Non-GAAP financial measures
As discussed on page 43 of the Company’s Annual Report for the year ended December 31, 2016, The Hanover uses non-GAAP financial measures as important measures of its operating performance, including operating income, operating income before interest expense and taxes, operating income per share, and measures of operating income and loss ratios excluding catastrophe losses and reserve development. Operating income and operating income per share are non-GAAP measures. They are defined as net income excluding the after-tax impact of net realized investment gains (losses), gains and losses from the repurchases of the company’s debt, other non-operating items, and results from discontinued operations and, in the case of “operating income per share,” divided by the average number of diluted shares of common stock. The definition of other financial measures and terms can be found in the 2016 Annual Report on pages 77-80.
Net realized investment gains and losses are excluded for purposes of presenting operating income since they are largely determined by interest rates, financial markets and the timing of sales. Operating income also excludes net gains and losses on disposals of businesses, discontinued operations, restructuring costs, the cumulative effect of accounting changes and certain other items such as employee termination costs incurred in connection with the company’s expense initiative, as referenced in this press release. Operating income is the sum of the segment income from: Commercial Lines, Personal Lines, Chaucer and Other, after interest expense and taxes. Operating income may also be presented as “operating income before taxes”, which is operating income before both interest expense and taxes. The Hanover believes that measures of operating income provide investors with a valuable measure of the performance of the company’s ongoing businesses because they highlight the portion of net income (loss) attributable to the core operations of the business.

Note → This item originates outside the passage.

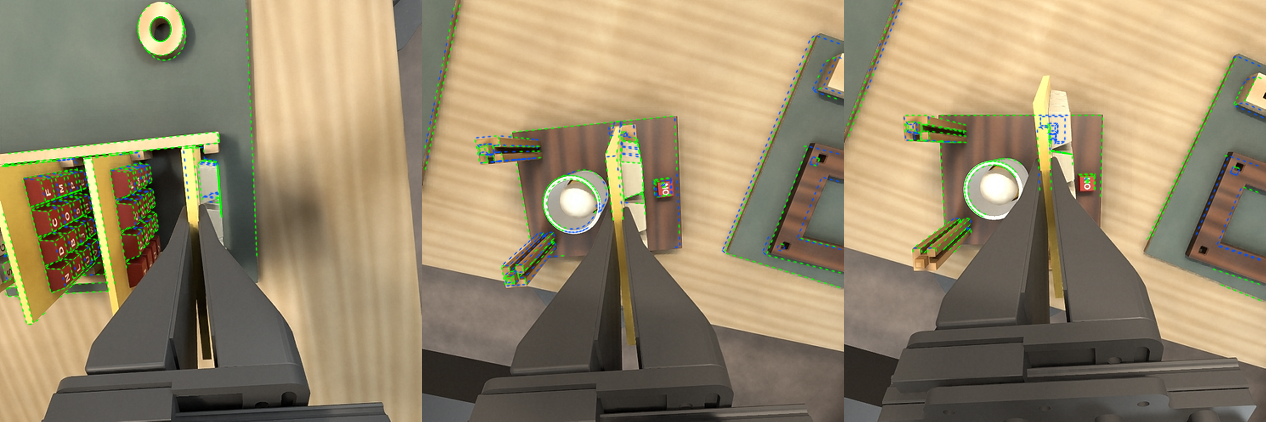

The Hanover also provides measures of operating income and loss and combined ratios that exclude the effects of catastrophe losses (catastrophe losses as discussed here and in all other measures include catastrophe loss development). A catastrophe is a severe loss, resulting from natural and manmade events, including, among others, hurricanes, tornadoes and other windstorms, earthquakes, hail, severe winter
10
weather, fire, explosions, and terrorism. Each catastrophe has unique characteristics. Catastrophes are not predictable as to timing or loss amount in advance. The Hanover believes that a discussion of the effect of catastrophes is meaningful for investors to understand the variability of periodic earnings and loss and combined ratios.
Reserve development, which can be favorable or unfavorable, represents changes in the company’s estimate of the costs to resolve claims from prior years. The company believes that a discussion of loss and combined ratios excluding reserve development is helpful to investors since it provides insight into both its estimate of current accident year results and the accuracy of prior-year estimates. Calendar year loss ratios determined in accordance with GAAP, excluding reserve development, are sometimes referred to as “accident-year loss ratios”.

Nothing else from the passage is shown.